Di tengah hiruk-pikuk IPO, Apple pun mengumumkan lompatan besar: Siri AI. Versi baru asisten suara ini, yang dibangun ulang sepenuhnya di atas sistem Apple Intelligence, menjanjikan kemampuan yang lebih personal dan responsif—mampu mengakses konteks dari pesan, email, hingga foto pengguna, semuanya diproses langsung di perangkat untuk menjaga privasi. Namun, optimisme ini tercoreng oleh skandal $250 juta yang harus dibayar Apple atas gugatan kelas yang menuduh Apple Intelligence gagal memenuhi janji-janji pemasarannya. Kini, Apple mengandalkan Google Gemini sebagai mesin inti di balik layar, sebuah pengakuan implisit bahwa membangun model AI terdepan secara mandiri masih terlalu mahal dan rumit. Meski demikian, Apple tetap mempertahankan branding “Siri”—sebuah strategi yang menunjukkan bahwa perusahaan tidak perlu membuat asisten yang sempurna, cukup yang bisa diterima sebagai standar bawaan di setiap iPhone.

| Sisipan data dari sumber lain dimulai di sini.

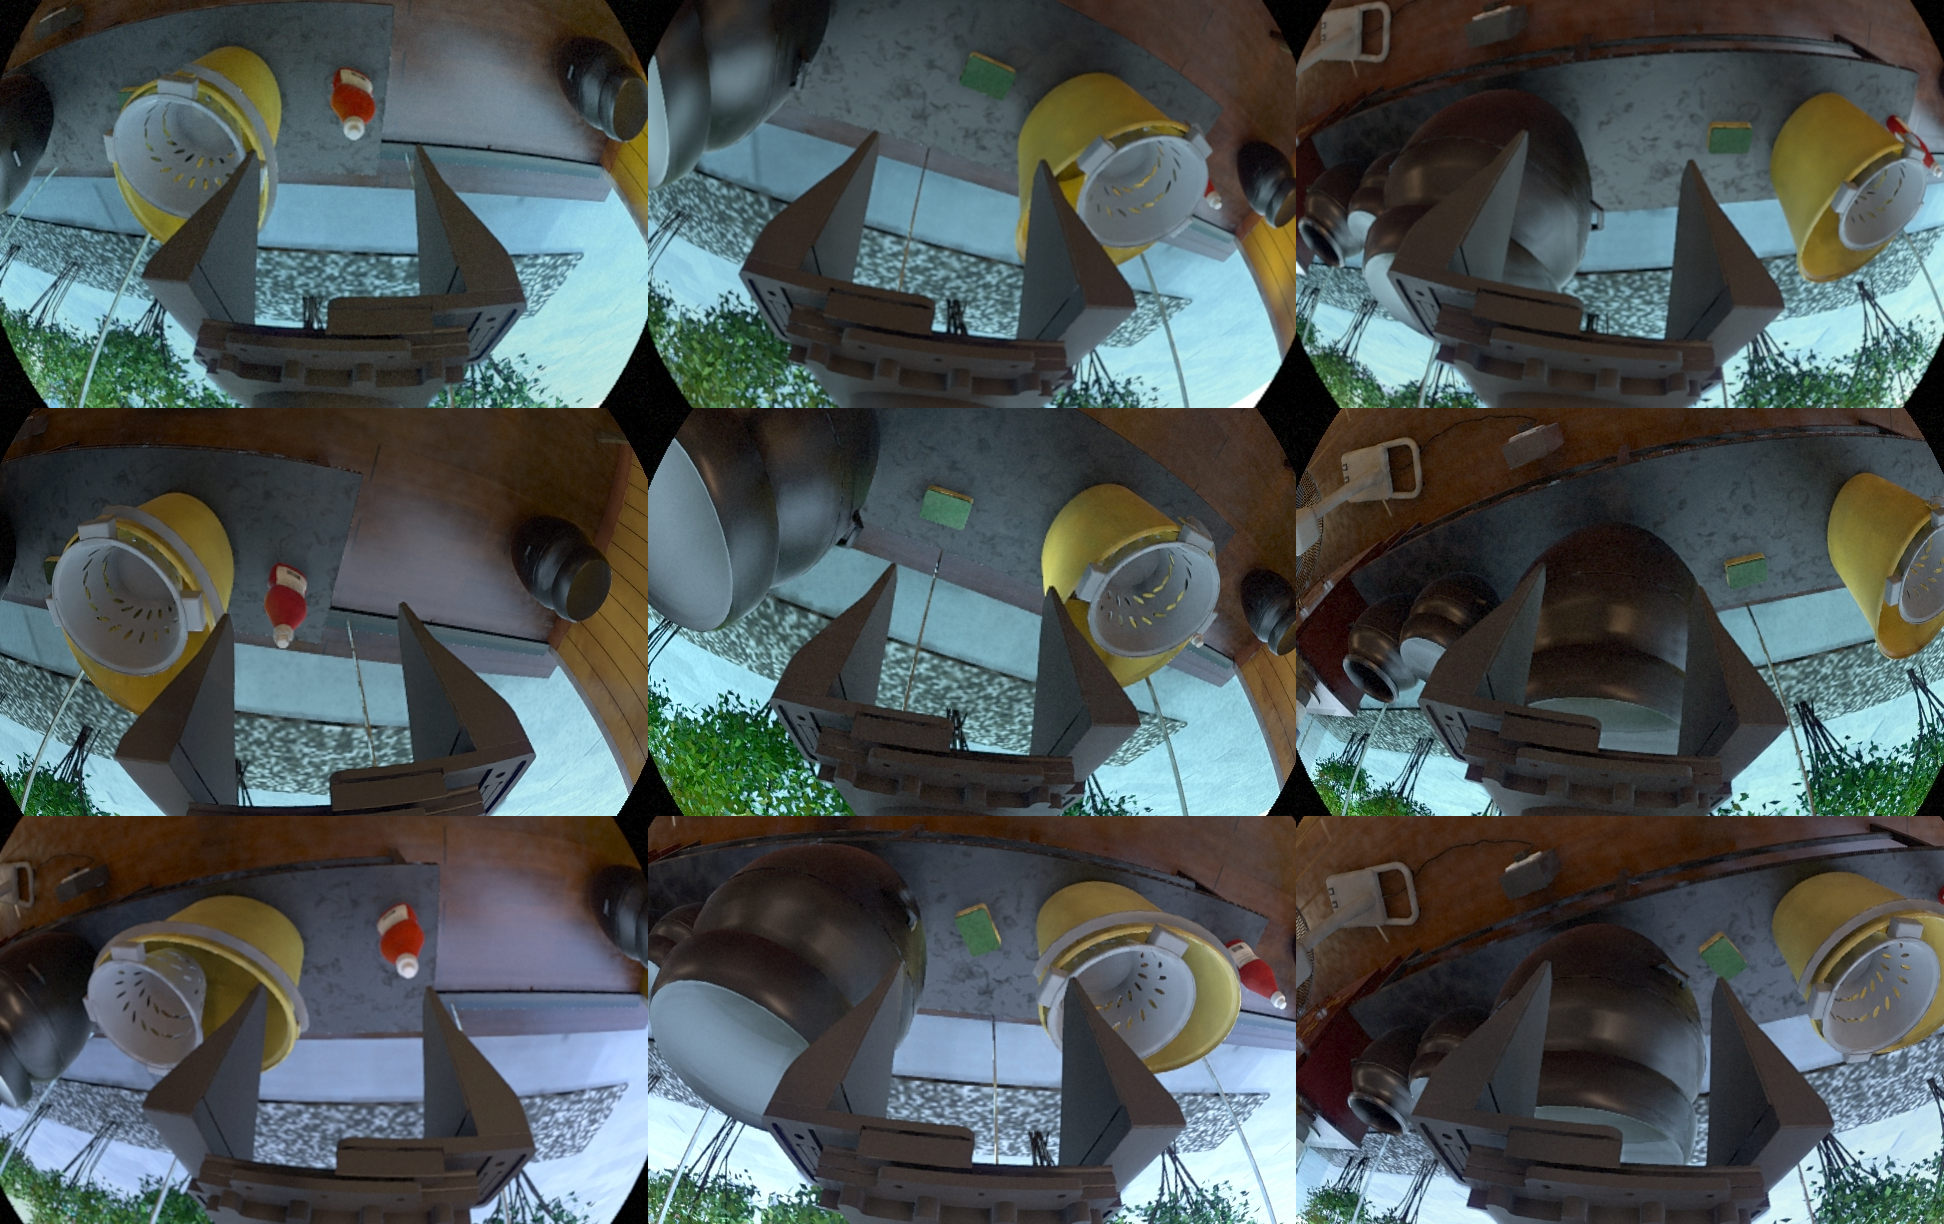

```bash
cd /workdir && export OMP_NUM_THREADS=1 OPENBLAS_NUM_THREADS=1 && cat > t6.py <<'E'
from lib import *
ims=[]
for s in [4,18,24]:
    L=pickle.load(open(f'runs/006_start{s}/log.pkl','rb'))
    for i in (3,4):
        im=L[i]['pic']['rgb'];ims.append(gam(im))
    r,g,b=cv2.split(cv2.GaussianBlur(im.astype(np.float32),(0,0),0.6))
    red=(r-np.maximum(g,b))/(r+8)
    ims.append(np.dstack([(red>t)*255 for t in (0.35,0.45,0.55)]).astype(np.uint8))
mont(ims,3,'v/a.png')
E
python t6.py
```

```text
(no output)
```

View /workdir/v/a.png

Sementara itu, di balik layar teknologi yang tampak inovatif, sebuah sistem pengawasan yang jauh lebih mengkhawatirkan terungkap di Madison Square Garden. Pemilik tim New York Knicks, James Dolan, telah membangun jaringan pengawasan yang menyaingi operasi intelijen negara: kamera pengenal wajah yang memindai 40 orang per menit, database pribadi yang menyimpan riwayat gerak pengunjung detik demi detik, hingga dossier rinci tentang seorang penggemar transgender yang hanya dianggap “mengganggu” karena terlalu dekat dengan pemain. Tidak hanya pengunjung biasa yang jadi sasaran—pengacara yang pernah menggugat kantor MSG, bahkan anak-anak kecil yang tidak bersalah, ikut tercatat dalam sistem ini. Investigasi WIRED menemukan bahwa sistem ini tidak hanya digunakan untuk keamanan, tapi sebagai alat represif untuk menghukum kritik, termasuk terhadap legenda Knicks Charles Oakley yang dilarang masuk selama bertahun-tahun karena kritiknya terhadap manajemen Dolan. Bahkan, ketika petugas negara datang menyelidiki praktik diskriminatif ini, Dolan justru menyuruh penyelidiknya diikuti oleh agen swasta—sebuah adegan yang lebih mirip film mata-mata daripada olahraga profesional.
Dalam satu minggu yang sama, kita menyaksikan tiga wajah teknologi modern: satu yang memperkaya segelintir elit, satu yang berpura-pura menjaga privasi, dan satu lagi yang mengubah ruang publik menjadi penjara digital. Semua dijalankan oleh kekuatan yang tak terbatas—dan tak terkendali.